Chicago Taxi Driver Arrested for Planning to Bomb U.S. Stadium
UPDATE: On February 6, 2012, Raja Lahrasib Khan pleaded guilty to one count of attempting to provide material support to Al Qaeda.
Posted: April 2, 2010
A Chicago taxi driver has been arrested for allegedly providing funds to Al Qaeda associates and planning to bomb a stadium in the United States.
Raja Lahrasib Khan, 56, was arrested in Chicago on March 26, 2010. A criminal complaint filed the previous day charged Khan with two counts of providing material support to a foreign terrorist organization in connection with his attempts to transfer funds to an alleged terrorist leader in Pakistan. Each count of providing material support to a foreign terrorist organization carries a maximum sentence of 15 years in prison.
The affidavit filed in support of the criminal complaint alleged that Khan, a naturalized American citizen from Pakistan, transferred approximately $950 to a Pakistani-based individual in November 2009. Khan allegedly earmarked approximately $300 of that money to "Lala," the nickname he used to refer to Ilyas Kashmiri, an operational chief for the Harakat ul-Jihad-i-Islami terrorist organization based in Pakistan and linked to Al Qaeda. Kashmiri has been indicted in a separate case for allegedly helping two other Chicago residents plan a terrorist attack against the offices and employees of a Danish newspaper that previously printed controversial cartoons depicting the Prophet Muhammad.
In March 2010, Khan, who claimed to have known Kashmiri for at least 15 years, allegedly discussed plans to attack a "big stadium" in the U.S. during the summer. Khan, who told an associate that he would ask Kashmiri to teach him how to conduct such an attack, suggested placing remote-controlled bombs in several bags planted throughout the stadium. "Put one bag here, one there, one there…three, four, five different places," Khan said, "boom, boom, boom, boom."
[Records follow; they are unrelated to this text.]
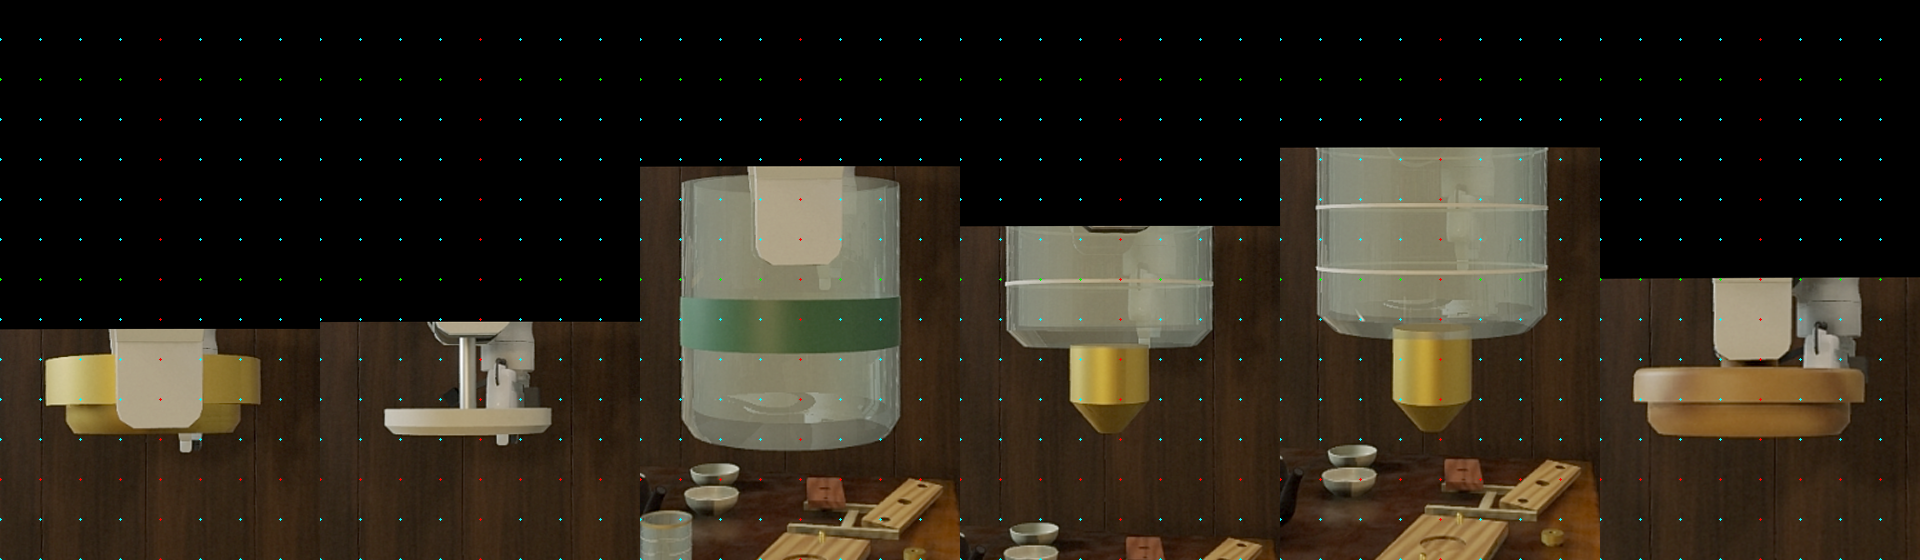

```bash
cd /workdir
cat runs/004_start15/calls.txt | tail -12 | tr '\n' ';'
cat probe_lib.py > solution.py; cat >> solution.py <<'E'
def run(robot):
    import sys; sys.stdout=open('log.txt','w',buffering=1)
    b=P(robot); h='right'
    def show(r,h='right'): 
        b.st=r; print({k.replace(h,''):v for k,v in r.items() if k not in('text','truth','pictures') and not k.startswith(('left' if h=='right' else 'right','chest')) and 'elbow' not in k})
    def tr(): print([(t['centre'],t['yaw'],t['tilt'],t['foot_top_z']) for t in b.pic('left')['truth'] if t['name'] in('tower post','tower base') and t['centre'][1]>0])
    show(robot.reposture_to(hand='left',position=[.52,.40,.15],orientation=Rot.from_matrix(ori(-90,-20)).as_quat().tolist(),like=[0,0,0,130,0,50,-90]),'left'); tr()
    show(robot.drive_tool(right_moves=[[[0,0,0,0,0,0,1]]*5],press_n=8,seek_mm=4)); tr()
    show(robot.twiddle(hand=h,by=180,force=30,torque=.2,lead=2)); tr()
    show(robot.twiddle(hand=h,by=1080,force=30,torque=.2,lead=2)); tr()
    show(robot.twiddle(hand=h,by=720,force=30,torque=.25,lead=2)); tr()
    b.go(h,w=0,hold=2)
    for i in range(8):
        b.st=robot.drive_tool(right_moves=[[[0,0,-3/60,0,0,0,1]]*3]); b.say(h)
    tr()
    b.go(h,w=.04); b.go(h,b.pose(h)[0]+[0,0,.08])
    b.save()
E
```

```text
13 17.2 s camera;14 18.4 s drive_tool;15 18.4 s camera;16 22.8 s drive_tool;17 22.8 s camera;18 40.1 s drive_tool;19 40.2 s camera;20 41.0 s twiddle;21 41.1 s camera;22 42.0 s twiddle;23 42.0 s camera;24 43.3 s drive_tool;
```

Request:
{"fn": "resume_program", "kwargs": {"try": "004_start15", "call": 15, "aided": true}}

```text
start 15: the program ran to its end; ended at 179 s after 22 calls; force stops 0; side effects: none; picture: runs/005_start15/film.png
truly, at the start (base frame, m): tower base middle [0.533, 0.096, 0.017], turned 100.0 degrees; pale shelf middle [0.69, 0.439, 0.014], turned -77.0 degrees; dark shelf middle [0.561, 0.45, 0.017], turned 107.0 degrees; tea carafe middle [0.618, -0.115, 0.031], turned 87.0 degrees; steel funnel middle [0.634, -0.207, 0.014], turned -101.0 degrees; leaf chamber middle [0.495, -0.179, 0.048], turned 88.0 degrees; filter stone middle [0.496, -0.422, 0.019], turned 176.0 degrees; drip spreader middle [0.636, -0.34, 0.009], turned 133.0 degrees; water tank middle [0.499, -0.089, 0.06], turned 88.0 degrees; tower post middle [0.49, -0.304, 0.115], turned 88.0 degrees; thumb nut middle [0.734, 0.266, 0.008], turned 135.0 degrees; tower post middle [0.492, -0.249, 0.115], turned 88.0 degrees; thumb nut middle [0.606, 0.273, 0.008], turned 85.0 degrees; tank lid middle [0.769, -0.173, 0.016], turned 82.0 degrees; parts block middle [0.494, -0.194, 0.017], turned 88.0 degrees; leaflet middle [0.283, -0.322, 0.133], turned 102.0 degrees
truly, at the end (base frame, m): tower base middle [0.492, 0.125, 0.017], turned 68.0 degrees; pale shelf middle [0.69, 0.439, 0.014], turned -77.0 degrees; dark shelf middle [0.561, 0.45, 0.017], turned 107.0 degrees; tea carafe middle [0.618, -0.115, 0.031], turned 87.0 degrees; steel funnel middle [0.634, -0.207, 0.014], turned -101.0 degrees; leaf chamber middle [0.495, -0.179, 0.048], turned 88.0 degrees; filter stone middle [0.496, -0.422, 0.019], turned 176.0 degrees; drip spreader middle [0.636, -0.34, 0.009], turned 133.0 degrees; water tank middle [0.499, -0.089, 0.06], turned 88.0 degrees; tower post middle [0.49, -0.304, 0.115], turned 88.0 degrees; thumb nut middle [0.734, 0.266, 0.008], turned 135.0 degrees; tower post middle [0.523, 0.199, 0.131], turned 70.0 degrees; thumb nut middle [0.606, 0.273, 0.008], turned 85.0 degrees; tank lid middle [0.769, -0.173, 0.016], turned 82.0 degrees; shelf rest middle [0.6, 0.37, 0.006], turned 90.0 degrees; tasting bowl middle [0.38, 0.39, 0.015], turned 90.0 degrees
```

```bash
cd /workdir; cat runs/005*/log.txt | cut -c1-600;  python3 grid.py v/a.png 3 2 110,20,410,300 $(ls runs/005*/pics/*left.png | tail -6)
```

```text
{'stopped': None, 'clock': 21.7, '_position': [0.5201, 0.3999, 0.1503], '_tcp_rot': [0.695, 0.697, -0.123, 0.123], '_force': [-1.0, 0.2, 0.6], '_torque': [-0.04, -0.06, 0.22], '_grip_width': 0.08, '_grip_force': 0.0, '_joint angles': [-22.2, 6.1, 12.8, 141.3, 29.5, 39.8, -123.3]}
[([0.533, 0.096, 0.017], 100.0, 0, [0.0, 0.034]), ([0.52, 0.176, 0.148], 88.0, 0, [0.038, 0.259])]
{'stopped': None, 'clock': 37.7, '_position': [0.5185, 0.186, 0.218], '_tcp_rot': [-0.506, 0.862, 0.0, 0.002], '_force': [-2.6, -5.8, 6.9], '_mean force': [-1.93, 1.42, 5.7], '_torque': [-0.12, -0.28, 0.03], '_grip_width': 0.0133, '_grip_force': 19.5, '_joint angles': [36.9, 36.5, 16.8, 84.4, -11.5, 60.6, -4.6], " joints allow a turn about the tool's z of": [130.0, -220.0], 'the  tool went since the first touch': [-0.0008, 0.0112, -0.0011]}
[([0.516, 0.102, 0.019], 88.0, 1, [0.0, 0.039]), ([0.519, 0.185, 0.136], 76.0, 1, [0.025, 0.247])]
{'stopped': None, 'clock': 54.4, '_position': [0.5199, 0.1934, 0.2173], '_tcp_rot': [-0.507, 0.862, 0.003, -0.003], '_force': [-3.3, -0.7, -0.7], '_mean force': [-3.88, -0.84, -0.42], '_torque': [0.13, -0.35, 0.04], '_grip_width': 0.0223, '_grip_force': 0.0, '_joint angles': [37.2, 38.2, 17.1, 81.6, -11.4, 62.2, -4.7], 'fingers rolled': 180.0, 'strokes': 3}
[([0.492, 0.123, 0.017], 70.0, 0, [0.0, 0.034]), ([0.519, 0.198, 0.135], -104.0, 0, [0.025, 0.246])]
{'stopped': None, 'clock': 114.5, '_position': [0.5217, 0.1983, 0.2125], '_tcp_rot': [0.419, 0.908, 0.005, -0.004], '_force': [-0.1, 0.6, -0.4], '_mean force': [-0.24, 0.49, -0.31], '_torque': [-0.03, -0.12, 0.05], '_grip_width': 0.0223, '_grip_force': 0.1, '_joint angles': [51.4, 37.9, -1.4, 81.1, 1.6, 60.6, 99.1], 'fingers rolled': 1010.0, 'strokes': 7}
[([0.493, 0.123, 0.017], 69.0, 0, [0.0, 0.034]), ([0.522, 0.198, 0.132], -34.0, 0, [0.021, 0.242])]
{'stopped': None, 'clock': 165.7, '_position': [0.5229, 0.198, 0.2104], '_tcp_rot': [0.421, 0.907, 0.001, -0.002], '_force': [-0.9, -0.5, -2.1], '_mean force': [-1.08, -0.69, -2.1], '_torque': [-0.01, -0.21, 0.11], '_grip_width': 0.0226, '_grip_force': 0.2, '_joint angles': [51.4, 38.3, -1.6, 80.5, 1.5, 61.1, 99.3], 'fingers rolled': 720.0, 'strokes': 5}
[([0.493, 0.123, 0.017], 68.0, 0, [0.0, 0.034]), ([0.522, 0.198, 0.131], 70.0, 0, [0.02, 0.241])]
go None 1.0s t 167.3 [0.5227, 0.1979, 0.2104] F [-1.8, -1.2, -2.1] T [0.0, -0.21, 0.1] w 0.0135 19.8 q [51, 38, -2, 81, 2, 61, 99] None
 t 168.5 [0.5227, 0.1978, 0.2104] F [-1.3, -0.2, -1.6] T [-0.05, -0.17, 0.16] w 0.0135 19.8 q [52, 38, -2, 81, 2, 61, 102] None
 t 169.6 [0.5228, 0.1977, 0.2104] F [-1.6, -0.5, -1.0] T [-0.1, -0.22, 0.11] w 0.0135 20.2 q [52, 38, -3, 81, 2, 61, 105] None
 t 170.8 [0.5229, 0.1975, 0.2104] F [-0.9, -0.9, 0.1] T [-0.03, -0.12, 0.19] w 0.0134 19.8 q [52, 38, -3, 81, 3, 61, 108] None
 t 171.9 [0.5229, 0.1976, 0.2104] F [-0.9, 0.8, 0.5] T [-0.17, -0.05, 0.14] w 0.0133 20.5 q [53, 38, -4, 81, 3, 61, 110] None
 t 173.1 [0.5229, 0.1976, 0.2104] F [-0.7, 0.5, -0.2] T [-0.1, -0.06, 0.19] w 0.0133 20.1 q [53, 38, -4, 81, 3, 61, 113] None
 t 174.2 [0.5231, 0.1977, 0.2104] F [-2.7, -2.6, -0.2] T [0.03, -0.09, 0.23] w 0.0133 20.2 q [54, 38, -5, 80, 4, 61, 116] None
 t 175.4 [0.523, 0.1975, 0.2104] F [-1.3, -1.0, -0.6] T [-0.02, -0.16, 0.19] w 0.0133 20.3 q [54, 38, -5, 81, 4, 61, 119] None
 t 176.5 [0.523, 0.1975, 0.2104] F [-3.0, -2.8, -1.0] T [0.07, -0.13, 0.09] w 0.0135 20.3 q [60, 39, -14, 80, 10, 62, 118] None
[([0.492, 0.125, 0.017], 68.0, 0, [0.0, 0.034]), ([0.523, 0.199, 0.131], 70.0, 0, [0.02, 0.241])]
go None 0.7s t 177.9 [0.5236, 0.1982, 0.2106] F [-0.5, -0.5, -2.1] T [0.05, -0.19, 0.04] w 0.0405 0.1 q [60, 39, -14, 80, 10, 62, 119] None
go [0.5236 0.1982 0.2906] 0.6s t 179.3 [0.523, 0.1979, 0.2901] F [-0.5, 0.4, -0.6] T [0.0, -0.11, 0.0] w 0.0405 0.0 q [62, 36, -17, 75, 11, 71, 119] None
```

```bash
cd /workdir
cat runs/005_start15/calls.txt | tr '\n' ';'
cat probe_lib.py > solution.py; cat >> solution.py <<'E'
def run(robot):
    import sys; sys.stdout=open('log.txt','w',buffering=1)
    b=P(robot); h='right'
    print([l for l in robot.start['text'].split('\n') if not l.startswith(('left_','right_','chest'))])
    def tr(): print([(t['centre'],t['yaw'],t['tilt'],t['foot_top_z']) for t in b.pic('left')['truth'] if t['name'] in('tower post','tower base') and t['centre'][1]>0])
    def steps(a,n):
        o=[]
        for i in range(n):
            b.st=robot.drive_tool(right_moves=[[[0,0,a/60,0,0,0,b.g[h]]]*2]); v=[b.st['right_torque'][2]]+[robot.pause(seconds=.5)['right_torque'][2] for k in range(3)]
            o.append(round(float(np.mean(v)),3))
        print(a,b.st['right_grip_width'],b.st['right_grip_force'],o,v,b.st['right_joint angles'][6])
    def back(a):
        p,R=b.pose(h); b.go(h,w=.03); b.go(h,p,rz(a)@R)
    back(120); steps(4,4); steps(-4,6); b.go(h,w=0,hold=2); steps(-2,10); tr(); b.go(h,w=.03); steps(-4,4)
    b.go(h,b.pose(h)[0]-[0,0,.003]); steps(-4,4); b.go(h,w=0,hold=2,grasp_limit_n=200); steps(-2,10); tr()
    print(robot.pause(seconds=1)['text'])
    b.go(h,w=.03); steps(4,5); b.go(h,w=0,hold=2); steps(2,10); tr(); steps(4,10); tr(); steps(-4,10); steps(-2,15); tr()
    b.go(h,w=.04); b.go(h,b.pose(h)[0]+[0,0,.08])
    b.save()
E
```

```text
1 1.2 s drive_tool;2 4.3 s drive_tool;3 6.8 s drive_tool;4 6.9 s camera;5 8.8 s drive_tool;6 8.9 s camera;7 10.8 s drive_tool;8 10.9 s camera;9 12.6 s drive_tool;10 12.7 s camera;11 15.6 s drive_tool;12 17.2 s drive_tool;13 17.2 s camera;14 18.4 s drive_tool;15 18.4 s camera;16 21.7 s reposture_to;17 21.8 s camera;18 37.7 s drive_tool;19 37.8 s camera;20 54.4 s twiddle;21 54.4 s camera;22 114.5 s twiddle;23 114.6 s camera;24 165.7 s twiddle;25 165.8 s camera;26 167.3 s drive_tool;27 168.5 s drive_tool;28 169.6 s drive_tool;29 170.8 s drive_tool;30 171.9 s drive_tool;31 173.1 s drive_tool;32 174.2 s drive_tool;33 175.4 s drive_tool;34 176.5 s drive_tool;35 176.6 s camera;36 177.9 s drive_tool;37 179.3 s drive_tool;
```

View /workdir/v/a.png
That same month, Khan allegedly agreed to deliver $1,000 from an undercover law enforcement agent to Kashmiri, who, according to Khan, planned to use the money to purchase weapons and "whatever mujahideen [Muslim warriors] needs [sic], including possibly medicine, clothing and ammunition." According to the affidavit, Khan further detailed Kashmiri's intended use of the funds to train and send recruits to Kashmir, the Palestinian Territories, Bosnia and Georgia, as well as Kashmiri's intent to provide bomb-making training to American operatives planning to carry out attacks in the U.S.
Days before Khan's arrest, his son was stopped at the Chicago O'Hare International Airport while boarding a plane to England. According to federal authorities, the son was carrying $700 in cash that the undercover agent had given to Khan, who allegedly planned to travel to England meet his son before continuing to Pakistan to deliver the money to Kashmiri.